Wednesday, April 30, 2014

Some More Creative Wakes and Funeral Selfies

I haven't updated here in a while, but today I read about New Orleans socialite Mickey Easterling who left specific instructions to be propped up with a cigarette and champagne flute at her wake.


From that link I found that a couple months ago a boxer named Christopher Rivera Amaro was posed in his boxing garb so that visitors could take pictures with him:


In addition to these photography-friendly funerals, there is also a "trend" of funeral selfies that has been making a lot of people uncomfortable lately (examples shown on this Tumblr dedicated to selfies taken at funerals), a phenomenon parodied in The Hangover III. 






For those who don't already know, though, this isn't necessarily a modern phenomenon.  When photography was less ubiquitous and more expensive, post-mortem photography--with both corpse and living relatives posed in life-reminiscent situations--might be the only opportunity a less-affluent family would have to get a picture of a recently-deceased loved one.


In the case of my own family, I found photographs of dead people dating from the 1970s and 1980s, so it's not like it ever really went away.

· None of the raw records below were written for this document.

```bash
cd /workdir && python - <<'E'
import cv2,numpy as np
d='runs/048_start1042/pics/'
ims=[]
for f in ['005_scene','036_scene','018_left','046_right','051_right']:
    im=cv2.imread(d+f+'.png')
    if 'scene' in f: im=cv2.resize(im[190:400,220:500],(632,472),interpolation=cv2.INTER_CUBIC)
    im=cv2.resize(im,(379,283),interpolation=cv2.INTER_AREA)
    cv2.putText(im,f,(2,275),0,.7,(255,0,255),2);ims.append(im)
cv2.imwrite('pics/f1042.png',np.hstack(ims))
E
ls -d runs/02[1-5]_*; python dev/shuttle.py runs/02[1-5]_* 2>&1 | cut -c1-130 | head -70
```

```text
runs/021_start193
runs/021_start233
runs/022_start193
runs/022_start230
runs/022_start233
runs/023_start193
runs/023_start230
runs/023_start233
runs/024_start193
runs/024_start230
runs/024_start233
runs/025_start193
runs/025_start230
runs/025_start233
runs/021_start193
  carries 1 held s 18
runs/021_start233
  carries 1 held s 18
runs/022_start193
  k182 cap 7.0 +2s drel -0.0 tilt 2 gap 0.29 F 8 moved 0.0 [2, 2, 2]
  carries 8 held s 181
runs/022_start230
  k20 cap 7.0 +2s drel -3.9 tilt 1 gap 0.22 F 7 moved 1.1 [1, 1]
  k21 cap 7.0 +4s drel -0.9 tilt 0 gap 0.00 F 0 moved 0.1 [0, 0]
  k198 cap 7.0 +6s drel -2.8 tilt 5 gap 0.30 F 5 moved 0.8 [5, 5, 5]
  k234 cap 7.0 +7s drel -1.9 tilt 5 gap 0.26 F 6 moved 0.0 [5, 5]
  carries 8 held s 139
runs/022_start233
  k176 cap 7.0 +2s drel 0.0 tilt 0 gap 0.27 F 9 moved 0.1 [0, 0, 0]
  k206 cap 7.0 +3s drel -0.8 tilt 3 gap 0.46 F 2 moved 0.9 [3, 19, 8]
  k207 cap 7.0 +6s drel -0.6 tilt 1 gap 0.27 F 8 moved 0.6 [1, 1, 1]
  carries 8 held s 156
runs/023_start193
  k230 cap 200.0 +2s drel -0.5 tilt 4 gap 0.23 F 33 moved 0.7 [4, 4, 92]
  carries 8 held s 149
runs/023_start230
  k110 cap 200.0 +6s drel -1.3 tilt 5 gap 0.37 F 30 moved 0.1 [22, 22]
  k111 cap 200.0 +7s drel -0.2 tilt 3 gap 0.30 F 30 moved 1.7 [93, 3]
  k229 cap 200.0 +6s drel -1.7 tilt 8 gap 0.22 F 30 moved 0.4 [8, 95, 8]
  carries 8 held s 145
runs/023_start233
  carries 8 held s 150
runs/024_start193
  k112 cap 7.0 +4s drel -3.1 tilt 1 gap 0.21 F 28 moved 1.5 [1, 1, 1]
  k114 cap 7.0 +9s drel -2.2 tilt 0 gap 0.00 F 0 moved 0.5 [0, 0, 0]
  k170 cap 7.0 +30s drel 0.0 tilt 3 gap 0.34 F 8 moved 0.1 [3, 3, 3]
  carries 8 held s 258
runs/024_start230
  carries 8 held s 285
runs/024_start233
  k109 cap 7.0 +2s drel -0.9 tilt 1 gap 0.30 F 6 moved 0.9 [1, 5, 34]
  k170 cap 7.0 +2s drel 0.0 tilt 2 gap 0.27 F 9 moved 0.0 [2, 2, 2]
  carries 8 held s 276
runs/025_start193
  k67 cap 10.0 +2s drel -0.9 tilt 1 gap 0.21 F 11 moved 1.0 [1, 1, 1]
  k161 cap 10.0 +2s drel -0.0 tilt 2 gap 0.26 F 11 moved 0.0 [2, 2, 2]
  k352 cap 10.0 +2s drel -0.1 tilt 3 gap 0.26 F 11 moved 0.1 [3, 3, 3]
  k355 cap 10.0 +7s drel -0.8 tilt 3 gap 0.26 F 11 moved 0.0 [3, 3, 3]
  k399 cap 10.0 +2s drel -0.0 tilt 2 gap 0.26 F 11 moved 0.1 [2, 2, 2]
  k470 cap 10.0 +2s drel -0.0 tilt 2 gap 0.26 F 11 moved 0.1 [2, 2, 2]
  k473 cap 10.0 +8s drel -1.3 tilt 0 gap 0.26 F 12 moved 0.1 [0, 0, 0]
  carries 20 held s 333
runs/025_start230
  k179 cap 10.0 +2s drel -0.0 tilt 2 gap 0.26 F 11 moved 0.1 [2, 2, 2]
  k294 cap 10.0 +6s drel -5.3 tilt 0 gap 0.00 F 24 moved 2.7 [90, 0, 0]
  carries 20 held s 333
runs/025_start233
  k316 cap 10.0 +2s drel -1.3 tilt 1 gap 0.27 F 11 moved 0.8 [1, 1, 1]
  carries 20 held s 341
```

So taking pictures posing with the deceased or at their funerals really isn't as weird as people would have it, it's just done for the exact opposite reason:  While early on people would take pictures of their dead relatives because there were few opportunities to get pictures of them to begin with, people take pictures of their dead relatives now because photography is so ubiquitous that there are few contexts in which people aren't willing to take pictures.